Remove it from the fridge, stir, and season with more salt if needed before serving.
I overheard a conversation at a Portland, Maine, restaurant where the server told one of their customers that Portland has the most restaurants, per capita, in the country, second only to San Francisco. I would not doubt that for a minute. Although I live just minutes away from Providence, Rhode Island, a pretty darn good food town in itself, what makes Portland so very special is the fact that you can park your car and walk everywhere. And the variety of foods you can sample is hard to beat.
The bar at Crispy Gai.
The food craze in Portland started many years ago with the granddaddy of them all, a restaurant that is still kicking butt: Fore Street. Fire roasted meats and fish, served in a beautiful dining room, with tasty crafted cocktails… it’s a fine dining experience. You definitely want to save for that special occasion. But for this trip, my mission was to have a small bite in many different places, and so I chose to visit ForeStreet again another time.
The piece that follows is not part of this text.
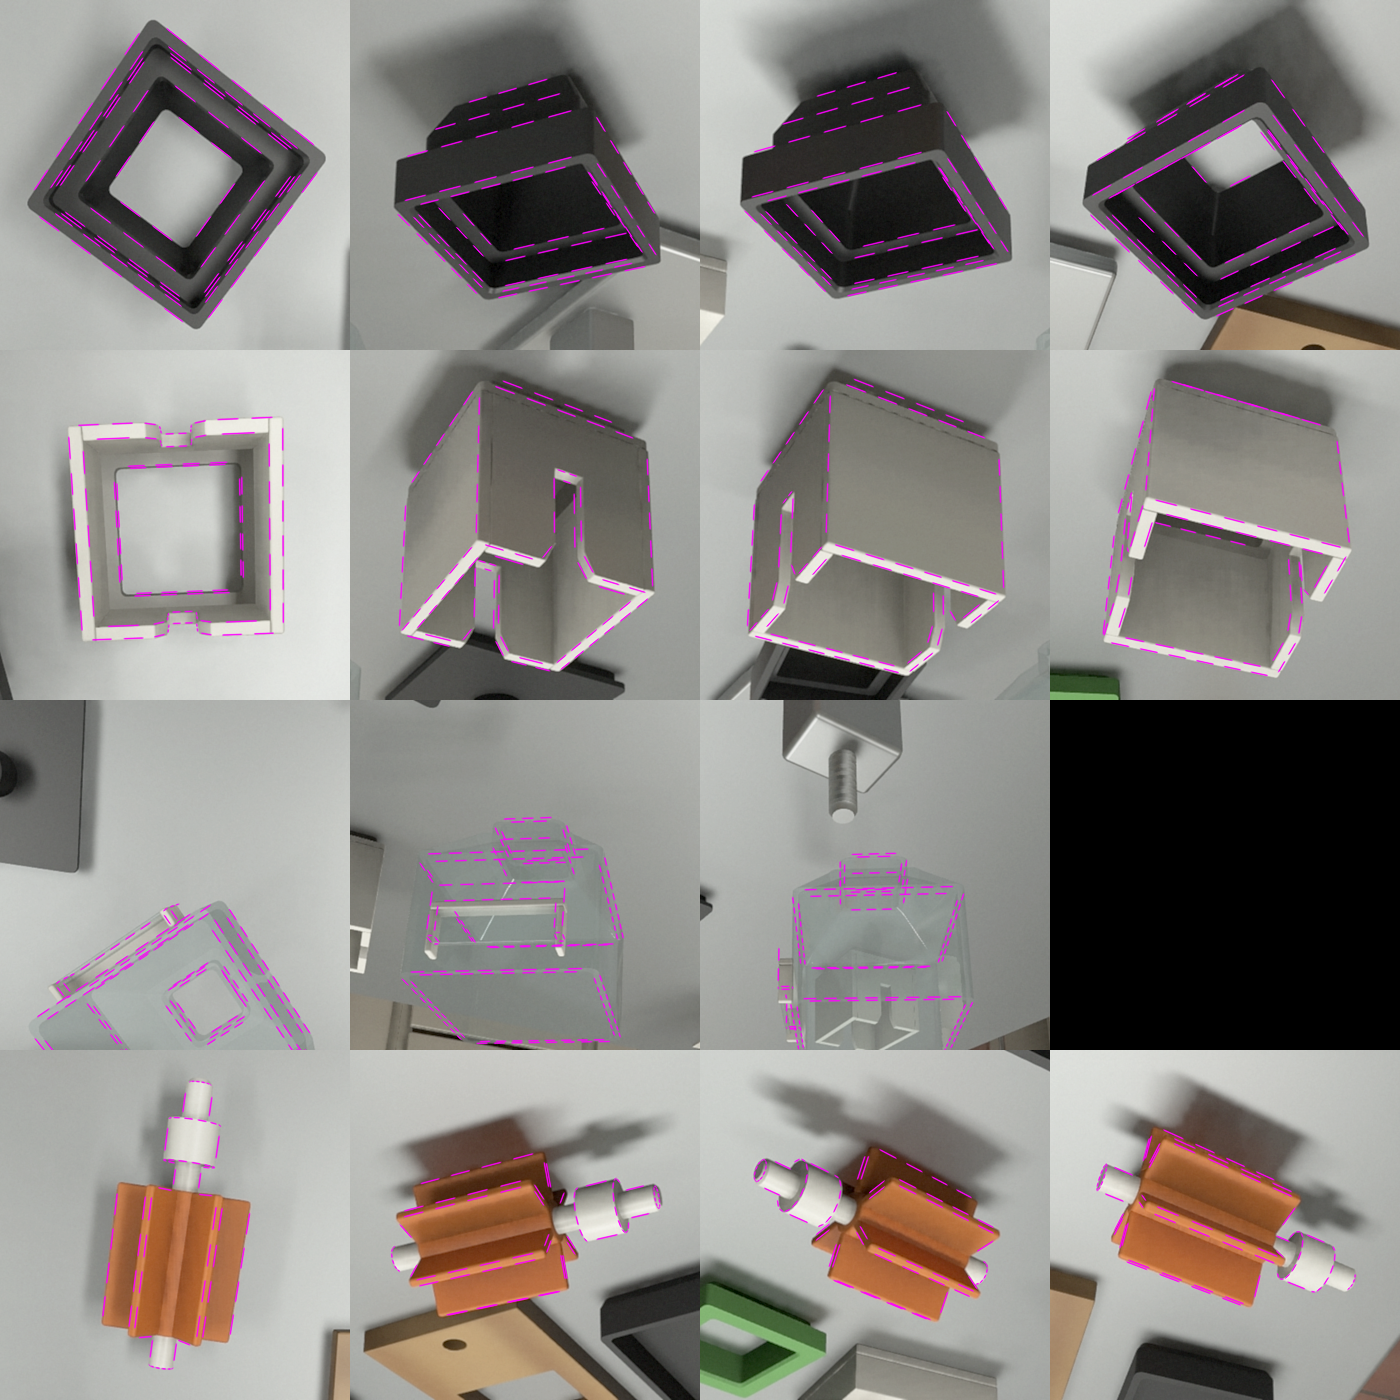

My first stop was Crispy Gai, a small, energetic Asian bistro. I was there before the lunch crowd at 11 AM, but I could imagine this place just jamming on weekends.
Their Hat Yai fried chicken wings were to die for and the Siu Mai dumplings were fantastic.
After that, I checked into my hotel, got my room early, and walked down Commercial Street to the main focus of my trip: a magnificent trio of restaurants, all located around the same corner of Middle Street.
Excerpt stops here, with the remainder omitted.